De
néoréformiste à néolibéral, Syriza compte sans doute ses dernières
semaines au pouvoir après l’échec cuisant des élections européennes et
locales. Cependant, c’est la droite conservatrice qui en tire profit.
Les élections européennes et locales qui se sont déroulées en Grèce
ce 26 mai avaient un certain goût de référendum sur la politique de
l’actuel gouvernement d’Alexis Tsipras de Syriza. Ce parti est arrivé au
pouvoir en 2015 à la faveur de l’énorme crise économique, politique et
sociale qui a secouée la Grèce depuis au moins 2010. Cependant, une fois
au pouvoir Syriza a abandonné ses discours « anti austérité », ses
promesses de « mesures sociales » et a adopté une politique ouvertement
néolibérale et austéritaire, en total accord avec les bailleurs de fond
du pays (notamment UE et FMI), qui avaient imposé des conditions de vie
très dures aux classes populaires du pays.
C’est cette politique qui a été en très grande partie sanctionnée
dans les urnes. Et c’est Tsipras lui-même qui a fait question de ces
élections une sorte de référendum sur sa politique. Pour tenter de
renverser les tendances que les sondages prédisaient, le gouvernement a
même annoncé, trois semaines avant le vote, des mesures fiscales en
faveur des plus démunis, essayant ainsi « d’acheter » les voix de
l’électorat populaire.
Mais cela n’a pas marché et la sanction a été violente : les
conservateurs de Nouvelle Démocratie (ND) ont récolté 33% des voix et
Syriza moins de 24%. Un écart de plus de 9% de voix, bien au-delà de ce
que les sondages prédisaient (entre 5% et 8% d’écart). En outre, dans
les élections locales la droite a également gagné dans presque tout le
pays.
Face à cette dure défaite, Tsipras a annoncé la convocation
d’élections anticipées qui auront lieu fin juin ou début juillet. Ainsi,
alors que Syriza espérait être le premier parti à aller jusqu’au bout
de son mandat en Grèce depuis le début de la crise économique
internationale, le pari est raté.
Il s’agit d’un échec non seulement pour un parti particulier, mais
aussi de l’échec de la politique des partis dits « néoréformistes » qui
ont émergé au cours de la crise mondiale, notamment en Europe. Ces
partis qui promettaient lutter contre les mesures d’austérité dictées
par les marchés internationaux, par les organisations financières
internationales et appliquées par les gouvernements néolibéraux et le
patronat locaux, ont montré le caractère néfaste de leur politique et de
leur stratégie de conciliation de classes. Syriza est en ce sens
l’exemple le plus cru d’une « normalisation » accélérée une fois au
pouvoir, qui a conduit l’organisation qui incarnait « l’espoir » de
millions de personnes d’enfin en finir avec les injustices sociales à
devenir un agent direct de l’application des politiques néolibérales.

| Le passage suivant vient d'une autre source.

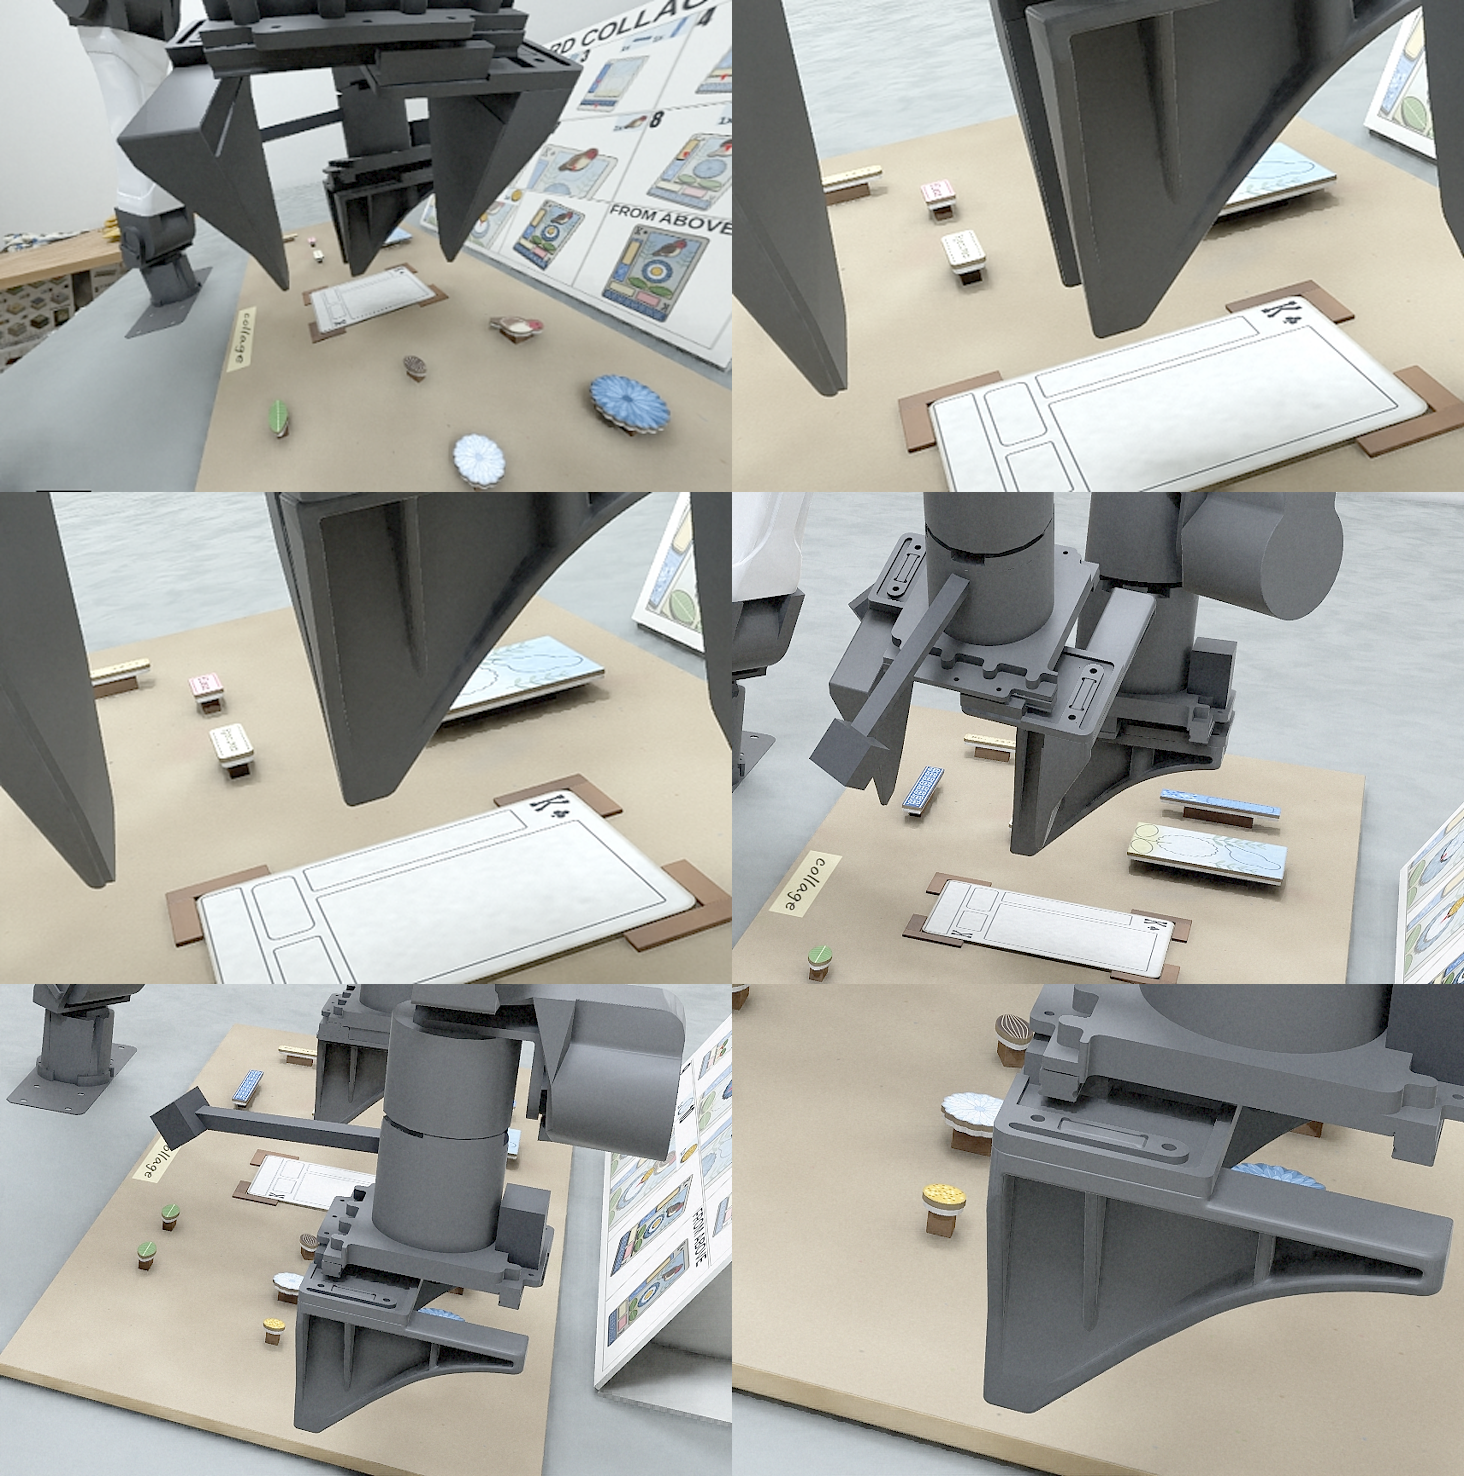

Mais Syriza n’a pas seulement contribué à mettre en place ces
politiques antipopulaires et à aider les capitalistes grecs et européens
à renouer avec leurs profits. Tsipras et son parti ont été fondamentaux
pour recomposer le régime politique et le bipartisme bourgeois grec.
Ainsi, même si Syriza a perdu ces élections, l’échiquier politique grec
est clairement polarisé avec les conservateurs de ND. L’écart entre ces
deux partis et le reste est énorme ; Syriza ayant réussi à aspirer une
très grande partie de l’électorat du centre-gauche.
Par ailleurs, la politique internationale de Syriza, notamment dans
la région des Balkans, a permis un renforcement des tendances
nationalistes. En effet, la politique d’humiliation et de marchandage
pro-impérialiste menée par Tsipras autour de la question du changement
de nom de la Macédoine (forcée à se rebaptiser « Macédoine du Nord »), a
réveillé un mouvement nationaliste réactionnaire d’opposition à ces
soi-disant « concessions » à la Macédoine.
C’est sur cette base qu’une partie importante du mécontentement
envers le « néolibéralisme à la Syriza » a pu être capitalisé par la
droite et même une nouvelle formation d’extrême-droite.
De façon regrettable, face à cette politique du gouvernement de
Tsipras désastreuse pour les travailleurs, les jeunes et les classes
populaires, les courants anticapitalistes comme Antarsya ont été
incapables d’apparaître comme une alternative ; leurs résultats aux
élections ont ainsi été catastrophiques. Pourtant c’est une dure tache
de construction d’une alternative de classe, révolutionnaire en lutte
contre les capitalistes et toutes les oppressions qui apparaît
aujourd’hui centrale pour les travailleurs et les classes populaires
face aux politiques d’austérité et de conciliation avec les classes
dominantes. Autrement, ce seront des courants de plus en plus
réactionnaires qui capitaliseront le profond mécontentement populaire.